The Blood of the Earth
Wine is the birthplace of Western civilization. Ever since Prehistory, right up until the present day, wine has been a source of nourishment, of work, of inebriation and of life. Through the domestication of vines and the discovery of the process by which the juice of grapes is transformed into an ethylic elixir, wine is able to make us connect with the sacred in communion with nature, which is both ordinary and unpredictable. It has transmuted into a god and there have been gods who have been transformed into wine. It springs from the earth, but it requires effort. It gives life, but it also takes it away. During its making it gurgles and bubbles as if it emanating from open arteries. Wine is the blood of the earth and Greta Alfaro explores these relationships in an exhibition in which grapes are confused with the figure of Christ, winegrowers become the major artistic landmarks of our civilization, and Dionysius gets drunk on the body of the Saviour.
Wine is able to connect various worlds and to give coherence to human experience. The perfect metaphor of blood, it offers transcendence through a liquid that comes from grapes which is able to sublimate moods and to provide the body with nutrients.

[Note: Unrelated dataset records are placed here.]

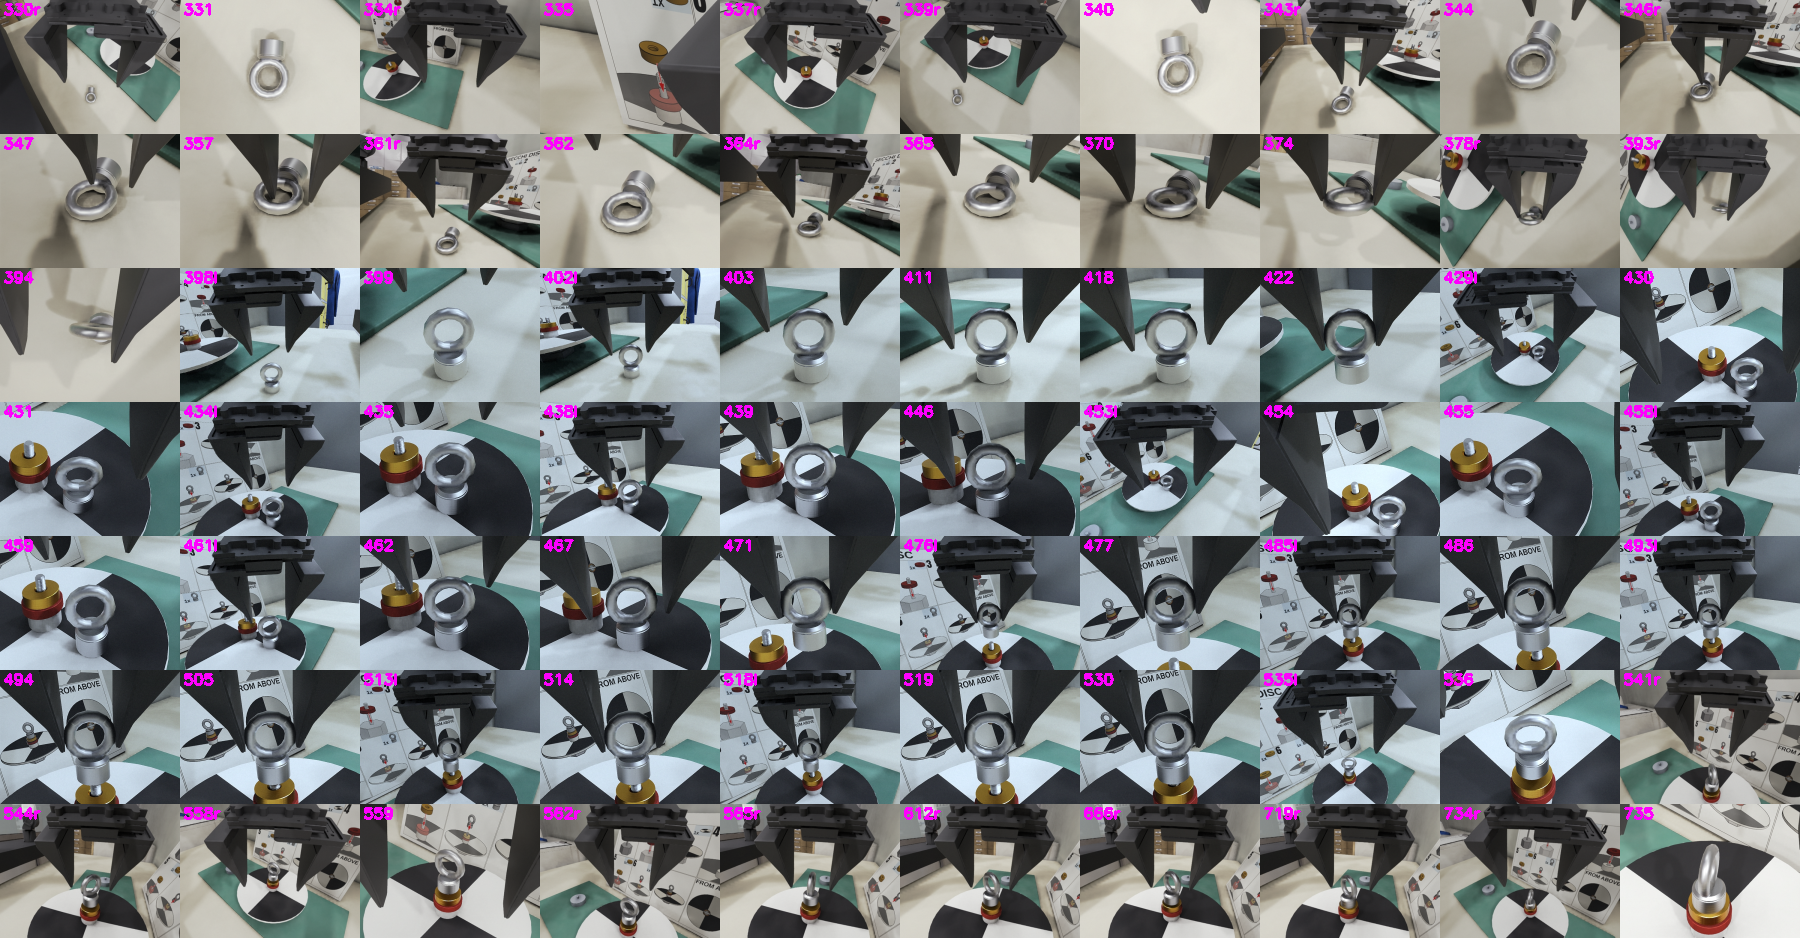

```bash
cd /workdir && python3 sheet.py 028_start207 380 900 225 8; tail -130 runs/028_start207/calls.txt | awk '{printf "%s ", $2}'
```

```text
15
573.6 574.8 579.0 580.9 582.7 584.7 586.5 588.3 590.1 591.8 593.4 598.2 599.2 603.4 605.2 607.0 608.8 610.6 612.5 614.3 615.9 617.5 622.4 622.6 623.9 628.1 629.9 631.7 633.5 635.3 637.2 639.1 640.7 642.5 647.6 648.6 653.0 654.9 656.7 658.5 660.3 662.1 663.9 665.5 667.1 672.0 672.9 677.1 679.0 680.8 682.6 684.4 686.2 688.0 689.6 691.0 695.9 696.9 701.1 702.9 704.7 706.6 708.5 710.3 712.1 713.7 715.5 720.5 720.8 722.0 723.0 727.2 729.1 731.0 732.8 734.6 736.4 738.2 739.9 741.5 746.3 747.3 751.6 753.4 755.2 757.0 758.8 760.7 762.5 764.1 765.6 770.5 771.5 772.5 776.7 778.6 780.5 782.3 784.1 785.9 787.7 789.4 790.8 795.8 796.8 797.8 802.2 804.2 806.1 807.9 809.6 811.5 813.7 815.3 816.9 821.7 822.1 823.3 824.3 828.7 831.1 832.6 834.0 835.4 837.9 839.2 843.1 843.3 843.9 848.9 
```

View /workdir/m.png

Considered one of the main foods throughout the majority of history, today it has lost this aspect of nutrition, yet it maintains the idea of sustenance through the work of field labourers who know the demands of the vineyard and what it means to spill your own blood on the land. Its subsistence depends on a fragile equilibrium, on a latent tension between human desires and the designs of nature, which can be equally generous and destructive. This idea, a constant in the work of Greta Alfaro, reminds us that our existence is precarious and is part of an environment that, at times, shows us a friendly face and other times a hostile one. The grapes mature under the golden sunlight, but when drought prevails these same rays of sun that caress the fruit can cause devastating fires that sow the death of the vine as they rage. And, in the midst of these forces of nature, subjugated to them, trying to appease them and to muster them in our favour, are the men and women who nurture the vines.

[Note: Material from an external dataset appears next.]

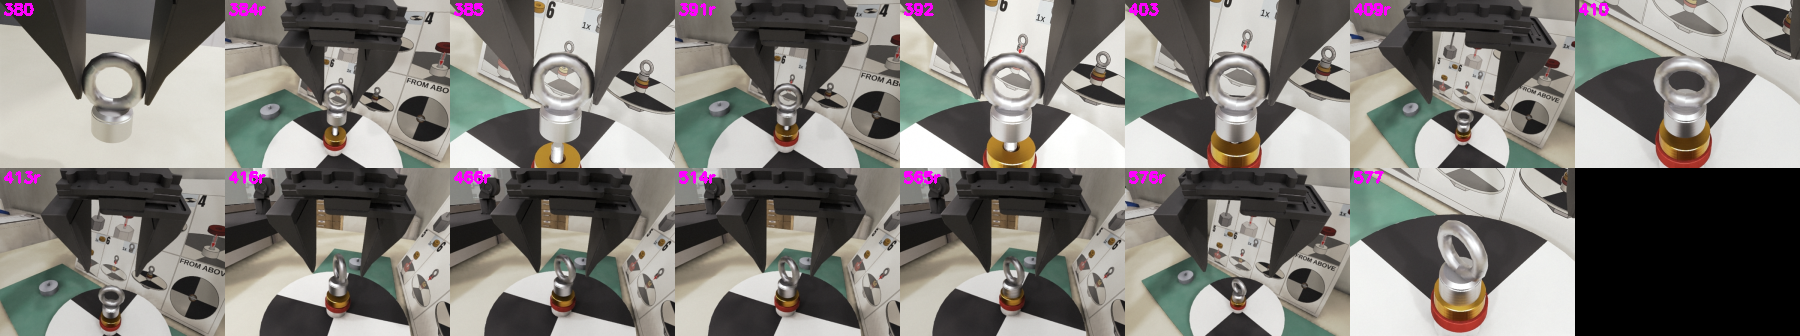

The processes of winemaking, which had varied very little over the thousands of years of the history of human civilization, have not stopped transforming over the last three or four generations. As we can see in the video “Los labradores” (Farm Labourers), winemaking is no longer a family-run business, associated with subsistence economy, but a paid employment subject to legislation, to the law of supply and demand, and to health and safety regulations. Although machinery and steel have replaced flesh and skin, behind the rhythmic movement of robotized mechanisms that process the juice of the grapes, the association with blood remains intact. Despite the break with the learning of the past, modernism has not been able to untie the bond between wine and life, through one of its most appreciated fluids.
This flow of blood, a symptom that the body still remains alive, is rendered in the video “Las labradoras” (Women Farm Labourers). Each blow of a boxer in the sack stuffed with pomace leaves an indelible wine stain that reflects the pain of the body of women farm labourers, subjected to the rigours of physical work in the fields and to the labour of giving birth at home. The traces left in the sack are the marks left on their skin. It is they who, with the blood of their uterus, perpetuate the painful miracle of life and who stain their hands harvesting the grapes from the vine and making wine. Since time immemorial they have been assimilated with the earth they work and, like the earth, it is expected that they bear fruit with their own blood.
The belief that menstrual blood served as nourishment for the foetus and, after birth, was transformed into mother’s milk, continued until not too many decades ago. Christian religion appropriated this common idea to turn the blood of Christ into wine, into milk, into nourishment for the children of God. The blood of Christ, “shed so that our sins may be forgiven”, was assimilated during the Middle Ages with menstrual blood, which was spilled every month to nurture the new creatures that were still to come. Wine drunk during the eucharist represents the blood of Christ turned into food for the soul, which will be born anew in the Great Beyond once our days on this earth are fulfilled. The body of Christ is feminized, it becomes earth, it becomes a bunch of grapes. His blood is transmuted into wine that flows from the wound opened in his side to be drunk.
Menstruation, transfusion, crop growing, industry and civilization are some of the subject matters addressed in “The Blood of the Earth”. This exhibition leads us from the roots of the vine to the sacred through wine and the many men and women who dedicate their lives to making this elixir that connects our bodies with the earth.